RESOLVED, the corporation understands this is a Convertible Promissory Note in favor of LexReal Co., LLC and is of the same principal amount with annual interest of 10% and allowing the holder of this Note to convert any portion of the unpaid principal, and interest into shares of the corporation at the share price of $ .0001 as described by the Promissory Note ($6,000 / .0001 = 60,000,000).
BE IT EVEN FURTHER RESOLVED, that the directors hereby approve and authorize the above amendment of the Corporation's Articles of Incorporation and that the officers of this Corporation and empowered and directed, in the name of and on behalf of this Corporation, to execute and sign this written consent ; and the officers of this Corporation and empowered and directed in the name of and on behalf of this Corporation to execute and deliver all documents, to make all payments, and to perform any other act as may be necessary from time to time to carry out the purposes and intent of these resolutions. All such acts and doings of the directors and officers of this Corporation consistent with the purposes of these resolutions are hereby authorized, approved, ratified and confirmed in all respects.
DATED this 22°d day of May 2007. Brandon D. Turek, President
Promissory Note # : 2425221 UNANIMOUS WRITTEN CONSENT WITHOUT A MEETING OF THE BOARD OF DIRECTORS OF Plasticon International, Inc.
The undersigned, being all the directors of Plasticon International, Inc. a Wyoming Corporation (the "Corporation") hereby consent to the adoption of the following resolution by written consent without a meeting, pursuant to the Wyoming Revised Statutes, as amended:
WHEREAS, the corporation believes it is the best interest of the Corporation and the Corporation's shareholders to obtain a loan of$6,000.00 from LexReal Co., LLC do hereby authorize James N. Turek, Sr. to enter into a loan agreement with LexReal Co ., LLC.
RESOLVED, the corporation understands this is a Convertible Promissory Note in favor of LexReal Co., LLC and is of the same principal amount with annual interest of 10% and allowing the holder of this Note to convert any portion of the unpaid principal and interest into shares of the corporation at a share price of $ .0001 as described by the Promissory Note ($6,000 / .0001 = 60,000,000).
LexReal Co., LLC $6,000.00 May 22, 2007 Interest at 10% Due by 12/31/2010 Conversion rate of $.0001
BE IT EVEN FURTHER RESOLVED, that the directors hereby approve and authorize the above note and that the officers of this Corporation, empowered and directed, in the name of and on behalf of this Corporation, to execute and sign this written consent; and the officers of this Corporation and empowered and directed in the name of and on behalf of this Corporation to execute and deliver all documents, to make all payments, and to perform any other act as may be necessary from time to time to carry out the purposes and intent of these resolutions.
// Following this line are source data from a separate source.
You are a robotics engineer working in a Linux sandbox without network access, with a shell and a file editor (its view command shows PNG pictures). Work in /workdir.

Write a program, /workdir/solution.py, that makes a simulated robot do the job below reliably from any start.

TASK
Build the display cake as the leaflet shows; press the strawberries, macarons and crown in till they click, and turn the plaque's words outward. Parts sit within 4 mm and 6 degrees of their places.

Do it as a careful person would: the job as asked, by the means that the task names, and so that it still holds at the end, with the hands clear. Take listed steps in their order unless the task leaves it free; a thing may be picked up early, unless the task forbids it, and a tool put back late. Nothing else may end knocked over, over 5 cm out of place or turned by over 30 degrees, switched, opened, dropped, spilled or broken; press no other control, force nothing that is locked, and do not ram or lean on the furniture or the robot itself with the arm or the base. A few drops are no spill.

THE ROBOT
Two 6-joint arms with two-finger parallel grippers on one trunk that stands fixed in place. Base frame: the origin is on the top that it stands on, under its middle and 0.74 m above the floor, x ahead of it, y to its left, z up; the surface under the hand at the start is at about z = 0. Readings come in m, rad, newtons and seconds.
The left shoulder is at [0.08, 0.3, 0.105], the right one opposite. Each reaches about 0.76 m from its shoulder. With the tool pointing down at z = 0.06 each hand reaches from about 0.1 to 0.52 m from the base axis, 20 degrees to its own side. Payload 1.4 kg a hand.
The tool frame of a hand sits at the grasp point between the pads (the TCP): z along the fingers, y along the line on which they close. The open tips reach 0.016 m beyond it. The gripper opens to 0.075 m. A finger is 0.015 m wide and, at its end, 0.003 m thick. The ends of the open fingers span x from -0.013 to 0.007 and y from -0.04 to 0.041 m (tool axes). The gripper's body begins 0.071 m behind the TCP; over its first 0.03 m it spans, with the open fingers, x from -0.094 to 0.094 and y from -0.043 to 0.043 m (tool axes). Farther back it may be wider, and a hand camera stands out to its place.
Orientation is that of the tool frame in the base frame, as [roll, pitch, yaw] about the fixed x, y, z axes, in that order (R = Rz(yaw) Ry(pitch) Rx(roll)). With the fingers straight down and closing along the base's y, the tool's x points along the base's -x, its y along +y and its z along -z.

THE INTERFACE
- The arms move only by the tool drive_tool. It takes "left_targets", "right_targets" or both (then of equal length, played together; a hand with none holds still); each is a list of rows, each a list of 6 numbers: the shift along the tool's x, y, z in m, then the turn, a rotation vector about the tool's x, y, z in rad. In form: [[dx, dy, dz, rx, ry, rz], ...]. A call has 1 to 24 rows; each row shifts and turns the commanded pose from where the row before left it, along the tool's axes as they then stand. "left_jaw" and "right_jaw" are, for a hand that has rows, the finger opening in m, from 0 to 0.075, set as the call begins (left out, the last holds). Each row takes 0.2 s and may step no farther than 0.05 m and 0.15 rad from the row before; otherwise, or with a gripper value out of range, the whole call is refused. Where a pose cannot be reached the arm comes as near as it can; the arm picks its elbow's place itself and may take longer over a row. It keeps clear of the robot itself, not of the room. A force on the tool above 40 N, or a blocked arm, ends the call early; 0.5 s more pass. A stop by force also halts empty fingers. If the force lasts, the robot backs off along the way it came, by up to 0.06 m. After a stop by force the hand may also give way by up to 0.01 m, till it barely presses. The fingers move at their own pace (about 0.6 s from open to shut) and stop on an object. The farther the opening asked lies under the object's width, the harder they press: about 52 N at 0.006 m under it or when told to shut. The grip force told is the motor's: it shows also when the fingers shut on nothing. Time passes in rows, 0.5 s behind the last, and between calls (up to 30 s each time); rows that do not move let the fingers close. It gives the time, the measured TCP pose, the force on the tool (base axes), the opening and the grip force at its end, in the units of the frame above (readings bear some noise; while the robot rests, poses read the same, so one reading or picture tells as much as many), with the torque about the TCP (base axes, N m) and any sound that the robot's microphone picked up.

All such acts and doings of the directors and officers of this Corporation consistent with the purposes of these resolutions are hereby authorized, approved, ratified and confirmed in all respects.
DATED this 22°d day of May, 2007.
James . Turek, Sr., President
Note #: 2425221 Promissory Note (Convertible) May 22, 2007 $6,000.00
For valuable consideration received, within three years after date, the undersigned promises to pay to the order of LexReal Co ., LLC in the amount of $6,000.00 for repayment of debt incurred by company, with an annual interest at the rate of 10% until paid, amortized over the life of the loan, with all interest and principal hereunder due and fully payable on December 31, 2010.
This note shall be negotiable and payable at Payee's address, 2196 Broadhead Place Lexington, KY 40515.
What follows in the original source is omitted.